Median of Two Sorted Arrays hard

Description

Given two sorted arrays nums1 and nums2 of size m and n respectively, return the median of the two sorted arrays.

The overall run time complexity should be O(log (m + n)).

Examples

> Case 1:
    nums1 = [1, 3],  nums2 = [2]
    Output: 2.00000
    Explanation: merged = [1, 2, 3]; median = 2.
 
> Case 2:
    nums1 = [1, 2],  nums2 = [3, 4]
    Output: 2.50000
    Explanation: merged = [1, 2, 3, 4]; median = (2 + 3) / 2.

Constraints

nums1.length == m
nums2.length == n
0 <= m, n <= 1000
1 <= m + n <= 2000
-10^6 <= nums1[i], nums2[i] <= 10^6

Why this is the boss-level D&C problem

The O(m + n) merge is easy. The O(log(m + n)) solution is the hardest binary-search problem in the entire interview canon. We bring it here because:

The split insight — binary search on a partition of one array — is the deepest D&C-style move in the chapter.
The runtime O(log min(m, n)) is achieved via classic “discard half each step” recursion.

The partition insight

For the merged sorted array of size m + n, the median is determined by where the array splits in half. Specifically, if we pick a split i in nums1 (0 <= i <= m), then the corresponding split in nums2 is j = (m + n + 1) / 2 - i (to put exactly half the elements on the left).

We have a valid median split when:

nums1[i - 1] <= nums2[j] AND
nums2[j - 1] <= nums1[i]

(treating out-of-bound as ±∞).

If nums1[i - 1] > nums2[j], then i is too big. Move left. If nums2[j - 1] > nums1[i], then i is too small. Move right.

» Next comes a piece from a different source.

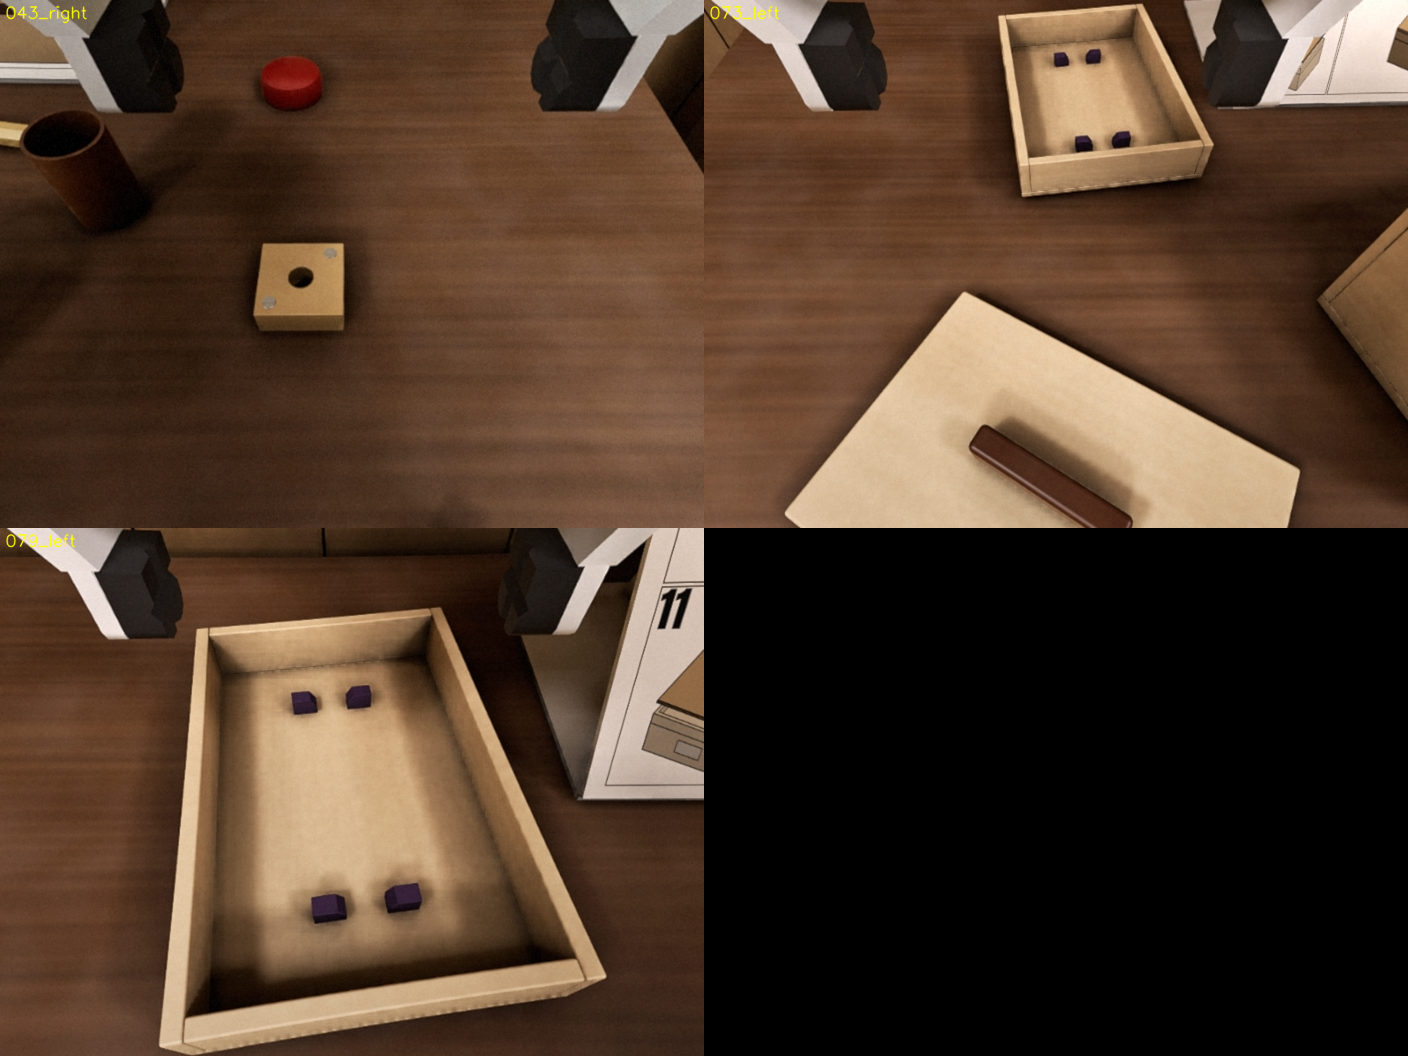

This is a binary search on i within [0, m], with j derived from i. To minimize the search range, binary-search the SHORTER array.

Code

C++ / Java

⚠️

Three classic bugs in this problem:

Forgetting to swap to make nums1 the shorter array — runtime degrades from O(log min(m, n)) to O(log max(m, n)). Functionally correct, asymptotically wrong claim.
Off-by-one on half — use (m + n + 1) // 2, not (m + n) // 2, so the left half is at least as big as the right half. That way the median (for odd totals) is the max of the left.
Out-of-bound sentinels — when i == 0, treat n1_left as -∞. When i == m, treat n1_right as +∞. Same for j. Forgetting these gives index-out-of-bounds errors on edge cases.

Analysis

Time: O(log min(m, n)).
Space: O(1).

Why is this D&C?

Strictly speaking, this problem is binary-search-shaped rather than two-recursive-call D&C. But the binary-search-on-partition idea — “find the right place to cut, derive the rest” — is a deep D&C move, and the algorithm is T(n) = T(n / 2) + O(1) = O(log n) in classic D&C form.

Same skin

Find K-th Smallest Element in Two Sorted Arrays — generalization; binary-search on the split that puts k elements on the left.
Median of a Stream — different setup (heaps); same “balanced partition” insight.
Wiggle Sort II — uses median (via quickselect or this trick) plus a reorder step.

This problem belongs to the “you-either-see-the-trick-or-you-don’t” club. The partition insight is the entire algorithm — once you have it, the code is 20 lines; without it, no amount of effort produces O(log) time.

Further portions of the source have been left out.